I didn't even know she was upset; she was chattering away as I was poking around in the paper bags my husband had brought in from their trip to the store.
Milk …
Orange juice …
Bread …
Eggs ...
She walked past me in her usual flair, with a kind of brisk pounding of feet and a dramatic flounce of hair as she trudged down the hall to her room.
"She's packing ... " my husband informed me a few minutes later as I was still putting away the groceries. "She says she wants to leave."
Before she stormed out I had heard her voice chirping away, flittering between octaves — "Ip ip ip ip ip ..." as I opened and closed the refrigerator door, "ip ip ip ip ip ip" as I folded another emptied bag and stowed it beneath the island with the other recyclables … "ip ip ip ip ip ip ip."
I really hadn't been listening.
I sigh and roll my eyes. It’s been a long day and I don't want to deal with another tantrum.
I finish stowing the food and found my way to her room. We bumped into each other at the door.
I was going in ready for a fight and she was coming out ready for flight.
She'd slung my old drawstring backpack over her shoulder, filled to the brim.
The bag was bigger than she was.
Her eyes will filled to the brim, too. The fight had gone out of me when I saw her eyes. She was earnest and upset.
I asked her to talk to me, to sit in her room and discuss what had happened. I took the pack from her shoulders when she tearfully agreed.
As we sat on her bed, a tiny lifetime of upset streamed out with her tears. Upset that seemed to go back as far as the hospital ... when she was born.
"I remember another mother — not you — a mother who was nicer to me. Who listened to me. Who didn't just SAY she was going to do something she DID it. That's the mother I'm going off to find."
I listened as the story brought her to my pregnancy with her brother, and how she really wanted a girl. ... How she wanted to share her room and her toys, and talk about girl things, and sing girl songs ... and how she got a boy.
"But I was happy because everyone else was happy. I wasn't happy though. I wanted a sister and YOU GAVE ME A BROTHER! My real mother would have given me a sister."
For a moment I felt sorry for her.
Poor unloved little waif who waits (somewhat) patiently for her mother to get up from behind her computer and get her a glass of milk, only to have to ask 13,000 times ... or 18,000 thousand, depending on whom you ask.
She was right. Everyone wants to hug The Champ.
They all say how cute he is, how funny, how patient, how loveable.
She feels invisible.
I look over at the bag she filled with clothes. There’s not a single toy. She's serious about leaving.
"I'm just a rotten egg," she wails.
It's difficult to assert yourself when you’re five.
I was five once, too. I even ran away twice. Neither time, however, did I get further than the mailbox on the edge of our lawn.
I wasn’t allowed to cross the street.
Ittybit isn’t as timid as I was. I suppose she’d find her way to Timbuktu if she has it in her mind to do so.
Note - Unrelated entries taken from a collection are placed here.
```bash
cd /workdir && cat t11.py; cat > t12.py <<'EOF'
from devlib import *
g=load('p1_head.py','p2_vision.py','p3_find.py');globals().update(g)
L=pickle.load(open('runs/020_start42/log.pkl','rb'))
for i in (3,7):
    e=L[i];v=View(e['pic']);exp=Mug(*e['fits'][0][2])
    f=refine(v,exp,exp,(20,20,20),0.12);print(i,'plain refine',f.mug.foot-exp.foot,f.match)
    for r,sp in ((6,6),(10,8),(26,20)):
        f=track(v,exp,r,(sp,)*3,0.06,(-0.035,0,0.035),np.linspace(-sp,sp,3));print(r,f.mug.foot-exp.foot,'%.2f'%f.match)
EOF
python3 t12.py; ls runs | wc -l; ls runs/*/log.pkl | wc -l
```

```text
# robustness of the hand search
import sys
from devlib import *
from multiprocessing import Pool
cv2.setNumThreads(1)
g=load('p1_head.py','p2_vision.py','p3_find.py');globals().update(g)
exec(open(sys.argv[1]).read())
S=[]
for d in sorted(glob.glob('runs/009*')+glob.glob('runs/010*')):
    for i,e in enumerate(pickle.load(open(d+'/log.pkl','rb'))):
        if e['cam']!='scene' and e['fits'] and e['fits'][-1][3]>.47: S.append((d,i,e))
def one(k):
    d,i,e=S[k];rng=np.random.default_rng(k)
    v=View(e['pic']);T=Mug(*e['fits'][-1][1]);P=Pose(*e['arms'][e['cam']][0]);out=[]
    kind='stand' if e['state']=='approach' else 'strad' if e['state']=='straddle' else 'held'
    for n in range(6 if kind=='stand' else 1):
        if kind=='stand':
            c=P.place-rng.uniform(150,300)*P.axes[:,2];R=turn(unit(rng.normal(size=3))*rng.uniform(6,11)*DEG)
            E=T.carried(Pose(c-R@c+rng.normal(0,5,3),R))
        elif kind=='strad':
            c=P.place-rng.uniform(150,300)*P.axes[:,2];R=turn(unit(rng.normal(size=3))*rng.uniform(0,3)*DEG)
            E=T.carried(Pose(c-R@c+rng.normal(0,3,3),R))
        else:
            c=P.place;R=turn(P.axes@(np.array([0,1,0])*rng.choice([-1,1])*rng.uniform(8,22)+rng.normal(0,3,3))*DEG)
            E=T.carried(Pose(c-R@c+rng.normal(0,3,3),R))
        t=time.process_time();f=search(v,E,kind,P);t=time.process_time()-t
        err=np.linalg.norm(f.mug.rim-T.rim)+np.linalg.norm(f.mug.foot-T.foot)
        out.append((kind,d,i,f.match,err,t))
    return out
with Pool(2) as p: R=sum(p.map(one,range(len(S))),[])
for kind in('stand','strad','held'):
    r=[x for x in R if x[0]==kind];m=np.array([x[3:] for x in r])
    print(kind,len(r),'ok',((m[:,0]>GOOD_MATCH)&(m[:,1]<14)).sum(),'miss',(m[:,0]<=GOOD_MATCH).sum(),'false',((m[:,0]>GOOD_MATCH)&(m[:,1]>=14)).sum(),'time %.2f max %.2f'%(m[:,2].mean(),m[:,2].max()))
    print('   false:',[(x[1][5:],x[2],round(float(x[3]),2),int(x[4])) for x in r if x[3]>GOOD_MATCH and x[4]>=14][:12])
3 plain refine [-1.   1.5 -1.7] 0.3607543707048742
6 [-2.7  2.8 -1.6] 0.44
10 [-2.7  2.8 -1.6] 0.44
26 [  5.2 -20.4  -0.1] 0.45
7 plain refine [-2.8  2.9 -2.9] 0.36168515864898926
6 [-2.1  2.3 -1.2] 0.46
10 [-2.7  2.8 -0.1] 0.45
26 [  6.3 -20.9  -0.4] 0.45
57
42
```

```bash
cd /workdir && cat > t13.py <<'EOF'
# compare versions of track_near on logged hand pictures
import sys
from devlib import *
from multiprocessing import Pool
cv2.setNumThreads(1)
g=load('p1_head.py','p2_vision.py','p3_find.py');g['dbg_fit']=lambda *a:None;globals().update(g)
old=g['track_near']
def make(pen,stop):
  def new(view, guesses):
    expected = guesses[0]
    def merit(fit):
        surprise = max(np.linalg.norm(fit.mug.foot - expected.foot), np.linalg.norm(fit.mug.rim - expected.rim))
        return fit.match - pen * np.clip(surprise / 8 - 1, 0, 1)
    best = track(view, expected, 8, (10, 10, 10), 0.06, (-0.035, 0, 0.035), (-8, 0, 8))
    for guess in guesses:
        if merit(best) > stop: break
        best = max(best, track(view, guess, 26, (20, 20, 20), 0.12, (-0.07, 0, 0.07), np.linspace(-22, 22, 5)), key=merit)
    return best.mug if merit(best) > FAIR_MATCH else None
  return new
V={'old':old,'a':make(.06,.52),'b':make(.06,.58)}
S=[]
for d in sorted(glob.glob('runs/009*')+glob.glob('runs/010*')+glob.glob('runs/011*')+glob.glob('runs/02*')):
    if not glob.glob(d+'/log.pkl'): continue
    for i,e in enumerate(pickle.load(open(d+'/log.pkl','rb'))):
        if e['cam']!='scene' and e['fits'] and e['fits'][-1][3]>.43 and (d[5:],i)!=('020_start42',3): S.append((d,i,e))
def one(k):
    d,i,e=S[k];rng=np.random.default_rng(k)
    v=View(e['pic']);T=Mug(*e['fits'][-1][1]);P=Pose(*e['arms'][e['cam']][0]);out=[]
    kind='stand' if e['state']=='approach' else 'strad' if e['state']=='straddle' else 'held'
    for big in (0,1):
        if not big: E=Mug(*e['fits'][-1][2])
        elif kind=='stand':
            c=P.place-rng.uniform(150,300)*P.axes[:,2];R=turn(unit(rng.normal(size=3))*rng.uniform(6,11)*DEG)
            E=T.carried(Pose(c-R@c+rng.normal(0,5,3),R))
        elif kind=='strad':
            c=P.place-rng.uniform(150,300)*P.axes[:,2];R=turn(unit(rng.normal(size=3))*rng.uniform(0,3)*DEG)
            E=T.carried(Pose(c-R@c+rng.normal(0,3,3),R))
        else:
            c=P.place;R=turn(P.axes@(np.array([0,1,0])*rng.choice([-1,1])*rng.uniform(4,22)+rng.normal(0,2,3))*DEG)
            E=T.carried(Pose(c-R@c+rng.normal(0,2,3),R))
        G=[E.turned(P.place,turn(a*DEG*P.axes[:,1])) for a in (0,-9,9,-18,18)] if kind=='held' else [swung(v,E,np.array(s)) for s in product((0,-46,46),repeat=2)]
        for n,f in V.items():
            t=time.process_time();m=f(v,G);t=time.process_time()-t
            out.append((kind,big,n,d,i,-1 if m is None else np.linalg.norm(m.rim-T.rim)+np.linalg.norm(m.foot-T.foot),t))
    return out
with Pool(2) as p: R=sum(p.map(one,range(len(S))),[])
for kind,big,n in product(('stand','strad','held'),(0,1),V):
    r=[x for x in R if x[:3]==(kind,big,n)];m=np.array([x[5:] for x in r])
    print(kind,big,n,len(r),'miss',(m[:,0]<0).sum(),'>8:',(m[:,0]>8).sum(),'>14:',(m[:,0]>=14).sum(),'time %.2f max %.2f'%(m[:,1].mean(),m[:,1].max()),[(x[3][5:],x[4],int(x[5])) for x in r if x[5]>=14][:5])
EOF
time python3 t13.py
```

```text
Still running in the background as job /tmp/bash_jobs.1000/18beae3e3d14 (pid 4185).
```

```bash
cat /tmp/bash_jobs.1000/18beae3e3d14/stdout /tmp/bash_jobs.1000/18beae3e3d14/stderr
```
"You're not a rotten egg. You know that," I tell her ... hoping something brilliant will come to me as I'm feeling around for an answer that will make everything all right.
It doesn't. All I can tell her is I'm sorry she feels the way she does, and I'll try to do better. I remind her of how her brother lights up when he sees her ... not when he sees us but her. And I admit that she has every right to feel sad, and to even demand attention. Fair is fair.
"Why don't you come with me to the store. Your father forgot the lemons. You come with me. We'll get a special and some time to ourselves."
"O.K.," she said unsteadily. "I'll go, but what about my bag?"
"We'll just leave it for when we get back. I'll help you unpack."